The morrow came and went, however, and nothing happened at all. Hour after hour the two girls watched for the signal of the white handkerchief, but every shuttered window of the old mansion remained blank. Neither did any one go in or out of the gate. Late in the afternoon Marcia played again at the window, but the sweetest music called forth not a single sign from behind the walls of the house next door. Janet had but one solution to offer.
"They probably didn't need any marketing done to-day, so she naturally didn't go out."
"But why couldn't she have at least looked out a moment from her window?" cried Marcia, disconsolately. "Surely that would have been easy to do, when she said she cared so much for the music. She must have known I was playing just for her!"
"She may have been somewhere in the house where she couldn't. You can't tell, and oughtn't to blame her without knowing," declared Janet, defending the conduct of the mysterious Cecily. "To-morrow we'll see her again, no doubt."
On the morrow her prophecy was fulfilled. They did see her again, but under circumstances so peculiar that they were quite dumfounded.
All the morning they watched and waited in vain for some signal from the upper window. But none came. And the main part of the afternoon passed in precisely the same way. They sat very conspicuously in their own window-seat, so that there could be no doubt in Cecily's mind about their being at home. Marcia even did a little violin practice while they waited. And still there was no sign. Suddenly, about five o'clock, Janet clutched at her chum's arm.
"Look!" she cried.
Marcia looked, and down the path from the front door of the strange house she saw Cecily, dressed to go out, approaching the gate. It was plain that she was bound on another marketing expedition for the basket hung from her arm.
"Well! what do you make of that!" exclaimed Marcia in bewilderment. "Did she signal to us?"

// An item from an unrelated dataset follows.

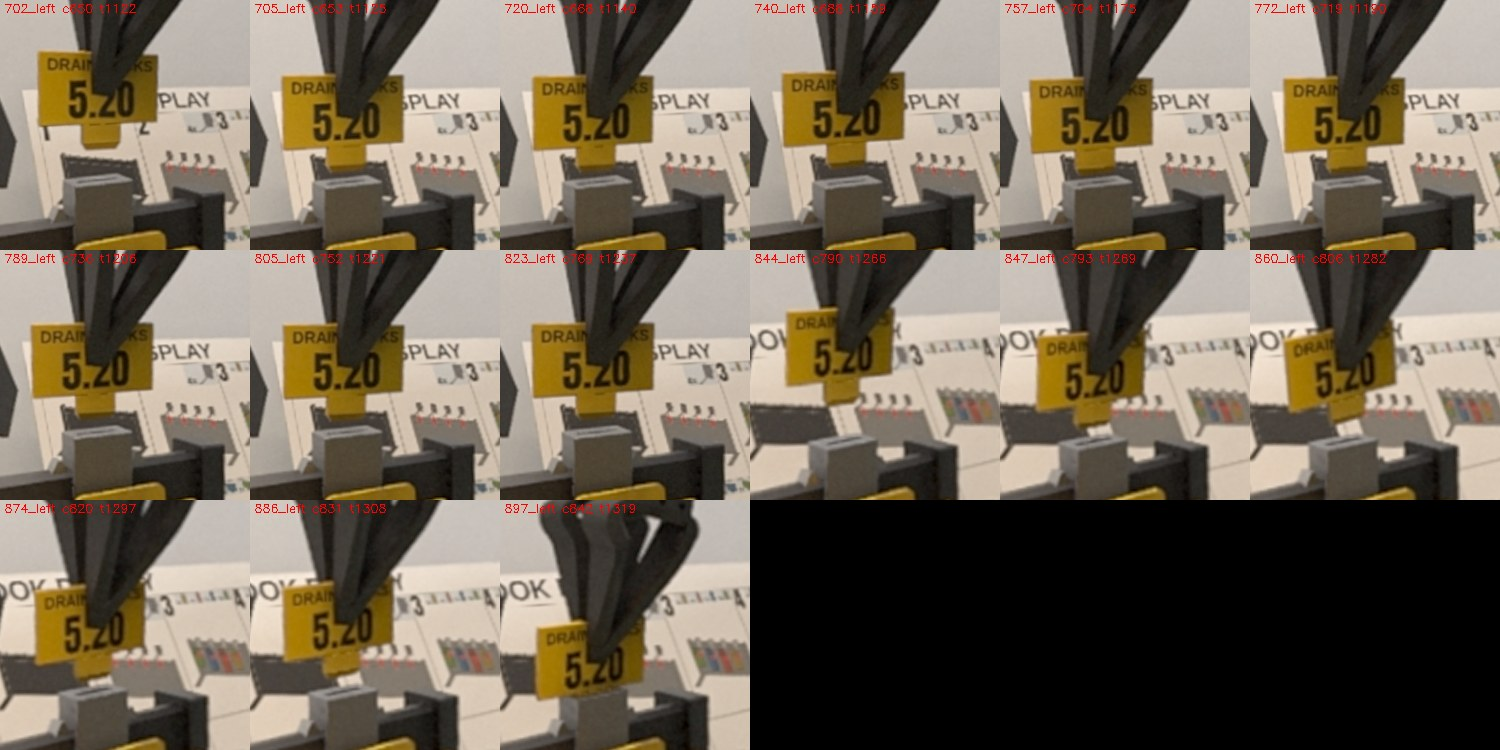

"No, she didn't," returned Janet. "I've watched every minute. She couldn't have forgotten it. But, do you know, there may be some very good reason why she didn't—or couldn't—and perhaps she's hoping we'll see her, and be on hand outside, anyway, as we promised."
"But she must have seen us sitting in the window," argued Marcia. "She might at least have looked up and waved her hand, or nodded, or smiled—or something!"
Cecily, meanwhile, was fumbling with the lock of the big old gate, which seemed, as on a former occasion, to give her a great deal of trouble.